Tradição das lapinhas se mantém na Capital

Cada vez mais raras, as lapinhas ainda podem ser visitadas em algumas residências de bairros de Fortaleza

Escrito por Vanessa Madeira - Repórter ,
Legenda: O hábito de montar lapinhas em família, de forma totalmente artesanal, no período natalino, ainda resiste em alguns bairros da Capital
Foto: Foto: Thiago Gadelha

Na medida em que o Natal se aproxima, dona Raimunda da Costa começa os preparativos. Com cuidado, desembrulha peça a peça, e, aos poucos, vai construindo, ao lado dos filhos, todo o cenário no qual se passa a história do nascimento de Jesus. Em sua casa, a tradição das lapinhas, quase perdida, se mantém há 69 anos e já virou grande atração no bairro do Mucuripe, onde mora com a família.

"Quando eu tinha só cinco anos de idade, uma senhora na rua da casa dos meus pais fazia lapinhas lindas e eu sempre pensava: 'Quando crescer, vou montar uma igual na minha casa'. Assim que me casei, quando completei 20 anos, comecei minha própria tradição", lembra.

O presépio, montado sobre uma mesa de mais de 2 metros de largura na garagem de casa, retrata toda a narrativa natalina, desde a perseguição do rei Herodes aos recém-nascidos, e a busca de Maria por um lugar para dar à luz, até a visita dos reis magos após a chegada de Jesus. O trabalho requer tempo e paciência. Para isso, dona Raimunda conta com a ajuda dos filhos. "Dá muito trabalho. Tem que trazer a areia, montar as casinhas, os personagens, colocar a fiação, a iluminação. Mas fica lindo no final", garante ela.

Depois de pronta a lapinha, a família abre as portas de casa para visitação. Além da própria comunidade, moradores de outros bairros da cidade vão ao local para conhecer o famoso presépio de dona Raimunda. O auge da atração acontece no dia 25, quando ela e os filhos promovem uma tarde de festa na rua em que vivem, reunindo adultos e crianças para comemorar o Natal. Na ocasião, os pequenos recebem de presente brinquedos doados por voluntários.

Aos 91 anos, dona Raimunda espera que os filhos, netos e bisnetos mantenham o costume cultivado há quase sete décadas: "Isso aqui é minha vida. Toda família adora, então acredito que a tradição vai continuar".

No bairro Jacarecanga, as lapinhas também se perpetuam pelo esforço da família Freire. O costume foi iniciado pela matriarca, que aprendeu o trabalho artesanal ainda criança.
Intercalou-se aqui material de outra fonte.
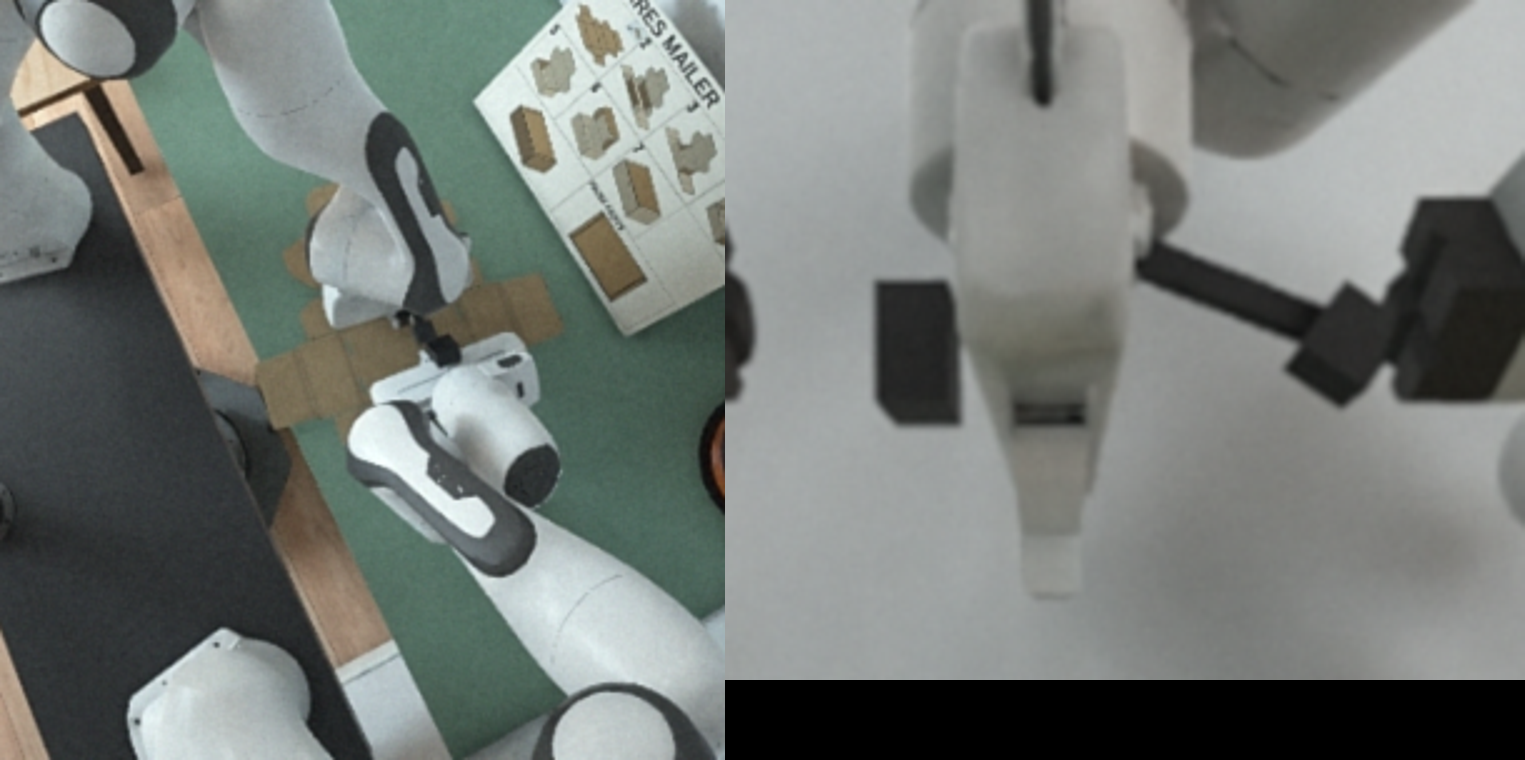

A tradição acabou repassada à irmã mais velha de dona Enoi Freire, mas, após sua morte, nos anos 1960, os demais parentes por pouco não abandonaram a prática. "No ano em que minha tia morreu, minha mãe não quis fazer. Mas, numa noite, ela teve um sonho quem minha tia pedia para ela não deixar morrer a tradição. Ela resolveu dar continuidade e, desde então, nunca mais parou", conta Ione, filha de dona Enoi.

Com 88 anos, dona Enoi deixou a cargo dos filhos a montagem do presépio, já famoso nas ruas da Jacarecanga. A construção começa em novembro e leva cerca de um mês para ser concluída. O trabalho, realizado de forma inteiramente artesanal, uma das exigências da família. "Disso a gente não abre mão. Foi assim que minha mãe aprendeu e assim que ela nos ensinou. Faz parte da tradição", diz Ione.

Outro hábito é colocar o menino Jesus na manjedoura apenas na meia-noite do dia 24, quando todos chegam da missa de Natal. "Para nós, a importância de continuar essa tradição é homenagear Jesus. Na nossa família, o Natal só tem sentido quando paramos para refletir sobre a presença do menino Jesus e a mensagem que ele trouxe de paz, perdão e amor", conclui.